Alice in Wonderland is certainly raking it in this weekend, despite decidedly mixed reviews – both about the film and its less than perfect (indeed, horrid) 3D effects. It has been commented that perhaps Alice is a film too many for the Tim Burton-Johnny Depp marriage. I’d say that moment came when Tim mistook Johnny and Helena Bonham Carter for people who could sing back in Sweeny Todd days. I won’t be seeing Alice in Wonderland because just the thought of it gives me heebiejeebies, but with a superb alternative Tim Burton movie on British TV this weekend, I thought I’d take a quick and completely biased look at some of the films by Tim Burton that I can watch without having to lie down for a week on a therapist’s sofa with an icepack on my head.
The film on TV tomorrow is Mars Attacks! It has an exclamation mark after its name and it richly deserves it. Just compare it with Keanu Reeves’ The Day the Earth Stood Still (an abomination) for instance, a film with a rather similar plot but with no… sparkle, wit, fun! Mars Attacks! has it by the green gallon. Mad pompous scientists with pipes, little irritating dogs, exploding heads, a brilliant alien language (which my partner still mimics when he’s had a few, even now, 14 years on), a president in peril, aliens in Vegas. Sarah Jessica Parker is an irritation but she is more than compensated for by granny with the gramophone. I can never decide which I like more – Mars Attacks! or Galaxy Quest so I’ll take them both.
Despite my Mark Wahlberg issues, I rather liked the revamping of Planet of the Apes, although Helena Bonham Carter, again, did not look her best in her role. I sometimes wonder if Helena must look back on her Merchant & Ivory days and wonder what on earth Tim has done with her, cinematically. And then there was the finest Tim Burton-Johnny Depp vehicle – Sleepy Hollow, which for its atmosphere and dark beauty is second to none for a horror film. It’s all in the suggestion.
Before this, of course, was the film that made Johnny known, the slightly uncomfortable Edward Scissorhands. It’s when I look back at those long ago days of Batman and the classic Beetlejuice (Beetlejuice, Beetlejuice) it makes me wonder where Tim Burton lost his way. I want to like Tim Burton films but I don’t. Before Bride Wars I would always make a point of seeing an Anne Hathaway film, but the draw of the White Queen in Alice is not enough. Maybe the tongue has slipped too far out of the cheek.

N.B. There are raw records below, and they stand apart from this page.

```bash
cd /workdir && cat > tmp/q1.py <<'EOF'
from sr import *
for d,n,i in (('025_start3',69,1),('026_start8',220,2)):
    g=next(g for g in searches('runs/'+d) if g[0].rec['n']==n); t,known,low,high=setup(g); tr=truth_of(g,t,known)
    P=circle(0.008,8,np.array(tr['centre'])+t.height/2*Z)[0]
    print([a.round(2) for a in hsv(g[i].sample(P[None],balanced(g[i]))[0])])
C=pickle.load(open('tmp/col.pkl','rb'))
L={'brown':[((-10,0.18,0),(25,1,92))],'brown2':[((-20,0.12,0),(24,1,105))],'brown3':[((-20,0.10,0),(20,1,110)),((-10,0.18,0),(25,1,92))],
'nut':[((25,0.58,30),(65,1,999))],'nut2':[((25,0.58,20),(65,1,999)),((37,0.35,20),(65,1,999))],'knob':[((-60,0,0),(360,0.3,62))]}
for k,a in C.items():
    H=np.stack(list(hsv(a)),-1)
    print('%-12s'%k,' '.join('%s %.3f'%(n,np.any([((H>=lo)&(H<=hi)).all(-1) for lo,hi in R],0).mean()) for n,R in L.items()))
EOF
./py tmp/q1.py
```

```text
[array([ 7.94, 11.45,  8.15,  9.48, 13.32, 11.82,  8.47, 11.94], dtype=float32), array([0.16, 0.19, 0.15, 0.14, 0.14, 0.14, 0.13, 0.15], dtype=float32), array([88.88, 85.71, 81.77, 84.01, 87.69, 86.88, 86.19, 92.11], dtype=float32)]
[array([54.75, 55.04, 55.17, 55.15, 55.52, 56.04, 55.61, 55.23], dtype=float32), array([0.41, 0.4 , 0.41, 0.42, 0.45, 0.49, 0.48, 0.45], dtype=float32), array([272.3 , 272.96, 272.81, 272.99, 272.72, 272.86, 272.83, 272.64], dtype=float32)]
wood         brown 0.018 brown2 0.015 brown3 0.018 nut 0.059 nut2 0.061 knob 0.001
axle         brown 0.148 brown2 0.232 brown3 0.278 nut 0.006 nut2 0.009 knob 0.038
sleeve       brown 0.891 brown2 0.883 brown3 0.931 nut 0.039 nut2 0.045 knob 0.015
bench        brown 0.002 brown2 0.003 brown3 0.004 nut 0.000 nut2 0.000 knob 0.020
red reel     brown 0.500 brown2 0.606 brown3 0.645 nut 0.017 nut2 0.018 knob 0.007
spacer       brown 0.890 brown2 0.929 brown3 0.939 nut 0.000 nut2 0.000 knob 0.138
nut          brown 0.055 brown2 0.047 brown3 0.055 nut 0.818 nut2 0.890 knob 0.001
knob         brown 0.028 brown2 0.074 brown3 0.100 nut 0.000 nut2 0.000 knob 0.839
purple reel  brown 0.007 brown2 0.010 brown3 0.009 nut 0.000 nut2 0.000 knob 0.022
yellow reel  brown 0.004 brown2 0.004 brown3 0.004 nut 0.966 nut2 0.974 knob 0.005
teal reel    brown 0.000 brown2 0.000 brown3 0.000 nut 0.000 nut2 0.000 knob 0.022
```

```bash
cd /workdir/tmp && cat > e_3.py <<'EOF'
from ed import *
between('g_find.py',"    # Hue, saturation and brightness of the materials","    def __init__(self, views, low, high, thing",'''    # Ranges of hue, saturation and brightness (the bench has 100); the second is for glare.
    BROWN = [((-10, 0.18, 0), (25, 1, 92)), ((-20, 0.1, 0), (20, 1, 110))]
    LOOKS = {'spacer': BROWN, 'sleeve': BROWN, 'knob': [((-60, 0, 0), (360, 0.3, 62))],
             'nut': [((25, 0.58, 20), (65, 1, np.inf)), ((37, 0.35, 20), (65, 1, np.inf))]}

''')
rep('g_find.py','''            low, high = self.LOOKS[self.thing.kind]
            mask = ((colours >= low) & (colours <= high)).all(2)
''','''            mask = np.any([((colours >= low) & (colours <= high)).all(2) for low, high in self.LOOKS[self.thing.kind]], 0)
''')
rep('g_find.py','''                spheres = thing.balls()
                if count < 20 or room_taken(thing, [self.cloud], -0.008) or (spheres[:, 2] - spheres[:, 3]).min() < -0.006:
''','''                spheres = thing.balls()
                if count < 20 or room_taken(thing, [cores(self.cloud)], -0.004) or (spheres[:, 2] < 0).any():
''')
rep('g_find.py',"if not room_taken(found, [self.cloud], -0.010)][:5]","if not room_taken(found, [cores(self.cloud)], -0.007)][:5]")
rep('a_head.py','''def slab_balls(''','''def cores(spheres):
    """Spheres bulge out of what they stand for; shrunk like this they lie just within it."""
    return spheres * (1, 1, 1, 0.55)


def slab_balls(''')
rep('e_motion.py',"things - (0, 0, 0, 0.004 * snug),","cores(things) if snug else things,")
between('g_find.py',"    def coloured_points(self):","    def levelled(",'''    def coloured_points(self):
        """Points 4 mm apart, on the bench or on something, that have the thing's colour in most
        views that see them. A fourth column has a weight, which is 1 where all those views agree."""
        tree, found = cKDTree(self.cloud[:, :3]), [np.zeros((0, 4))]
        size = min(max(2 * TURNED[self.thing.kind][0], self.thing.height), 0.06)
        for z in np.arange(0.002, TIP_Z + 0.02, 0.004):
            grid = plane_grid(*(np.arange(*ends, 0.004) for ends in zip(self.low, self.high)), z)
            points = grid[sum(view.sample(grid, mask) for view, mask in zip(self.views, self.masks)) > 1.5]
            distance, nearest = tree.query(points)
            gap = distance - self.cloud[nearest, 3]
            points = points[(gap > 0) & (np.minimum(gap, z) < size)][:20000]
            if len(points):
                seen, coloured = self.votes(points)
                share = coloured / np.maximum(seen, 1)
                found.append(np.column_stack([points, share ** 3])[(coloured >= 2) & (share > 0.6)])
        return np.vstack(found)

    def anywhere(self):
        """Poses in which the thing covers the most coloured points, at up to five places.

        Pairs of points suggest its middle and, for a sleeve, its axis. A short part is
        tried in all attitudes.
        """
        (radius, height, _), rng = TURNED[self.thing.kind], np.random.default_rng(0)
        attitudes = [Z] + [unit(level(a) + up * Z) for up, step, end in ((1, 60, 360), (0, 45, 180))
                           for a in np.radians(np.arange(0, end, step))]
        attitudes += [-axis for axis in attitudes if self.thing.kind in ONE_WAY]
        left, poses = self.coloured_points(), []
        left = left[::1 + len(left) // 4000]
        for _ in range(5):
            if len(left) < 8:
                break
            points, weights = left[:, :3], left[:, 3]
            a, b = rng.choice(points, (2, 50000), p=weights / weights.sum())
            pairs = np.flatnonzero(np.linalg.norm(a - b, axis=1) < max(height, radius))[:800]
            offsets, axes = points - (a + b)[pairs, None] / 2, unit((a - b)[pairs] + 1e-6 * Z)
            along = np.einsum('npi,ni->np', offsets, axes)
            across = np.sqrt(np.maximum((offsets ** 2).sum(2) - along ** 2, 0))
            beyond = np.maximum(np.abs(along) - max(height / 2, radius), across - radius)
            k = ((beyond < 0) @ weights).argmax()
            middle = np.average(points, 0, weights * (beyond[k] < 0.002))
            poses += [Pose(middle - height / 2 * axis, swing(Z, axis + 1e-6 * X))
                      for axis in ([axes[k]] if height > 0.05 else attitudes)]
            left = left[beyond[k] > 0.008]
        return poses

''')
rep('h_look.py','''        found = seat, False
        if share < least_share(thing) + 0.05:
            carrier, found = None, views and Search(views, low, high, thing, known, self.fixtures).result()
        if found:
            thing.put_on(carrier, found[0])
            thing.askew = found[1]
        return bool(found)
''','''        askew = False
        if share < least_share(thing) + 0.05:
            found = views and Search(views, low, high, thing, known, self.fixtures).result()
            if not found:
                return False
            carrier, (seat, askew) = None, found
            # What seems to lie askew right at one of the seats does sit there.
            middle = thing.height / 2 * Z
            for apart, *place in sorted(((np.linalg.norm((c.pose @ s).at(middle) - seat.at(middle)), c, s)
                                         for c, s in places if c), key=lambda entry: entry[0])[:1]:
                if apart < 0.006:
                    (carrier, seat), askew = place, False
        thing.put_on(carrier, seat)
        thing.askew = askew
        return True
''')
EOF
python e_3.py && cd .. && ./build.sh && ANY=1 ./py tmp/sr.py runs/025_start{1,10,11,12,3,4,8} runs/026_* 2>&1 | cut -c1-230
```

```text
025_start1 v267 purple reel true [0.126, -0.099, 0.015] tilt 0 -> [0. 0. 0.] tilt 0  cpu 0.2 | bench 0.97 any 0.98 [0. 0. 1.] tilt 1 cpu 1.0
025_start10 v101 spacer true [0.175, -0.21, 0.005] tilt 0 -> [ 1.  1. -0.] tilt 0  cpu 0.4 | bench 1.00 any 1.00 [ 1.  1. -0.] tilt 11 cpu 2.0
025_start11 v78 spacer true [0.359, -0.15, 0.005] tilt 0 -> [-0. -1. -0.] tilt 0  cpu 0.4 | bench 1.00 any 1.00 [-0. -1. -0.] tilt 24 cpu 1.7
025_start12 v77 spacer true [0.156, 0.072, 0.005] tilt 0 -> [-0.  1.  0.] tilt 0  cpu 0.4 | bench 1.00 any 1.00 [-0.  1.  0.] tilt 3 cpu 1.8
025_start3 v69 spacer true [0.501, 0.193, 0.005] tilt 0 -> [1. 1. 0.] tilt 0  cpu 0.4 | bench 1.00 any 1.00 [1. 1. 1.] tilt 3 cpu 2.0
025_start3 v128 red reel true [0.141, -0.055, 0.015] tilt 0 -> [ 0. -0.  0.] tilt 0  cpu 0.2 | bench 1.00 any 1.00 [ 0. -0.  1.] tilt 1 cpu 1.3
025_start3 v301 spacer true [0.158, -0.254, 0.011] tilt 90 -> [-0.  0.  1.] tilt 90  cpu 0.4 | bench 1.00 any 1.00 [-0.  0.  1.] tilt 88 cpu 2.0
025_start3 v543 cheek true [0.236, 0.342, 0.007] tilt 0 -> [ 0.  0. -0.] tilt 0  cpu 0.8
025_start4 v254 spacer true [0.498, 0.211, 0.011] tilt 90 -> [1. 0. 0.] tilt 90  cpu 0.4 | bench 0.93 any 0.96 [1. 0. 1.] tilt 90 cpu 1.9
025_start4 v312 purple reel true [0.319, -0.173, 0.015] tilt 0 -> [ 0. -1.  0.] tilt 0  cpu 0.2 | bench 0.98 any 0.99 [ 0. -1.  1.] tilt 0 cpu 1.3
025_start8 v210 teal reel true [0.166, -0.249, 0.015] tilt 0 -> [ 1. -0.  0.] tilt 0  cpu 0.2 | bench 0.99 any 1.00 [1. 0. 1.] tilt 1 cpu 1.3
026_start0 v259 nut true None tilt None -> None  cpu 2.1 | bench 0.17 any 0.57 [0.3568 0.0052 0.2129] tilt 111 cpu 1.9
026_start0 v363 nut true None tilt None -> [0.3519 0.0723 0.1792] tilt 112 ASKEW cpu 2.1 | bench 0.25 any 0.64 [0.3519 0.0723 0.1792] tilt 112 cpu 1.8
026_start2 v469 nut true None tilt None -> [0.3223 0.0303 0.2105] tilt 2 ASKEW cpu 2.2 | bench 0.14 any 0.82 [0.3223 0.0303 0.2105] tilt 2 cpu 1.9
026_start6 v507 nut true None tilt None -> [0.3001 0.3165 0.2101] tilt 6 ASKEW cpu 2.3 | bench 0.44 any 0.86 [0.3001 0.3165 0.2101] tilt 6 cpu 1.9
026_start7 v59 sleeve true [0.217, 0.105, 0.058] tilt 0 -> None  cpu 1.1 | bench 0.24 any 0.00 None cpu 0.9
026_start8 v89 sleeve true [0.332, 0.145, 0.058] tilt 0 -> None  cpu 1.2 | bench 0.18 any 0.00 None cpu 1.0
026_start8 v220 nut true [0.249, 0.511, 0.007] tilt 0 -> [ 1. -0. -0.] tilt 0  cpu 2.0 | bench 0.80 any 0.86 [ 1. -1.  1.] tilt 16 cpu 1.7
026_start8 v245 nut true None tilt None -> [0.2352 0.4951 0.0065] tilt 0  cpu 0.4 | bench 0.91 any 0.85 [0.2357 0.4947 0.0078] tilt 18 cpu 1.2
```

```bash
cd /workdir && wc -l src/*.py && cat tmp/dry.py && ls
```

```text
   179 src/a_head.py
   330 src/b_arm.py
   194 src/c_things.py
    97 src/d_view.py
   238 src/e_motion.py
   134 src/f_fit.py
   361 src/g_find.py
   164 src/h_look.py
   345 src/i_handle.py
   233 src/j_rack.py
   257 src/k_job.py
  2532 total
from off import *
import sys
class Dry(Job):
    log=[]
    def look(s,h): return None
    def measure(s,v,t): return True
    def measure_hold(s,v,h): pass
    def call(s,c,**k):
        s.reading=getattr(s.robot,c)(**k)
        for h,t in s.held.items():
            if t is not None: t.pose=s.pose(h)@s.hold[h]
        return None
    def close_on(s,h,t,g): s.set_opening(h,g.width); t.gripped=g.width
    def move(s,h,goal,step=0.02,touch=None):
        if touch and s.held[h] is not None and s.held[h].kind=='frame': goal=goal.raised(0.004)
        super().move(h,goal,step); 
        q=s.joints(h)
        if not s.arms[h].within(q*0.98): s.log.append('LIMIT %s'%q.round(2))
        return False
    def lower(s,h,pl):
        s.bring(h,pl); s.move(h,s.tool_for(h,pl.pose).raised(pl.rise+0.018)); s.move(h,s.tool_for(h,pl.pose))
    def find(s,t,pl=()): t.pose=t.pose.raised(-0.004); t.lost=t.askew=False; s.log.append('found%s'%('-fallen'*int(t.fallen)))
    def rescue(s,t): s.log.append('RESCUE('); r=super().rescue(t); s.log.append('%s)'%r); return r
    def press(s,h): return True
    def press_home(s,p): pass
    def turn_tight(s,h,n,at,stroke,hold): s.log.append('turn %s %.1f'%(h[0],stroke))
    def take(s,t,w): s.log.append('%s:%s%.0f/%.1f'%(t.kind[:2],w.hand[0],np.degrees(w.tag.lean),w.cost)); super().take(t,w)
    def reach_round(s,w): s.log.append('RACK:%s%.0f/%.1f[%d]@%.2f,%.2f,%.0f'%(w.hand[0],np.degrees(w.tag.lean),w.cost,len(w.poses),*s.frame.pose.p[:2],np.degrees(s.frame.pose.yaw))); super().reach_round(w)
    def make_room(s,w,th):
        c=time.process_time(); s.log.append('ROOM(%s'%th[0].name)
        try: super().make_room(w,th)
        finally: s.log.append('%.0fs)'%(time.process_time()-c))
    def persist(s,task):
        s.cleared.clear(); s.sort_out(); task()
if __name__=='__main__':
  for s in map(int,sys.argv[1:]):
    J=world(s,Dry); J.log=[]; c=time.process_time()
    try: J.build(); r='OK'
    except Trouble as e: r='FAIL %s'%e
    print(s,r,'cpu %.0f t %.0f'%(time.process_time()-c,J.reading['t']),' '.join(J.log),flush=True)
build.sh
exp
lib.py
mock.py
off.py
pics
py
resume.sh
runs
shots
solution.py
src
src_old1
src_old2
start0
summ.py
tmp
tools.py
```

The last film of Tim Burton’s that I did enjoy was Big Fish, starring Ewan McGregor. Admittedly I didn’t understand it and I couldn’t telly you the plot now, but that film was a pleasure for the senses but also for the mind. Before Tim Burton took on Alice in Wonderland, he got his mitts on another favourite much-loved book (and film) from my childhood, Charlie and the Chocolate Factory. Johnny Depp’s Willy Wonka was not good for me.
I’m not sure which of his future projects alarms me more – Dark Shadows, in which vampire Barnabas Collins (Johnny Depp) has ‘run-ins with various monsters, witches, werewolves and ghosts’ (quoting IMDb) or Abraham Lincoln: Vampire Hunter. Admittedly this doesn’t star Johnny Depp but that may be the only thing going for it.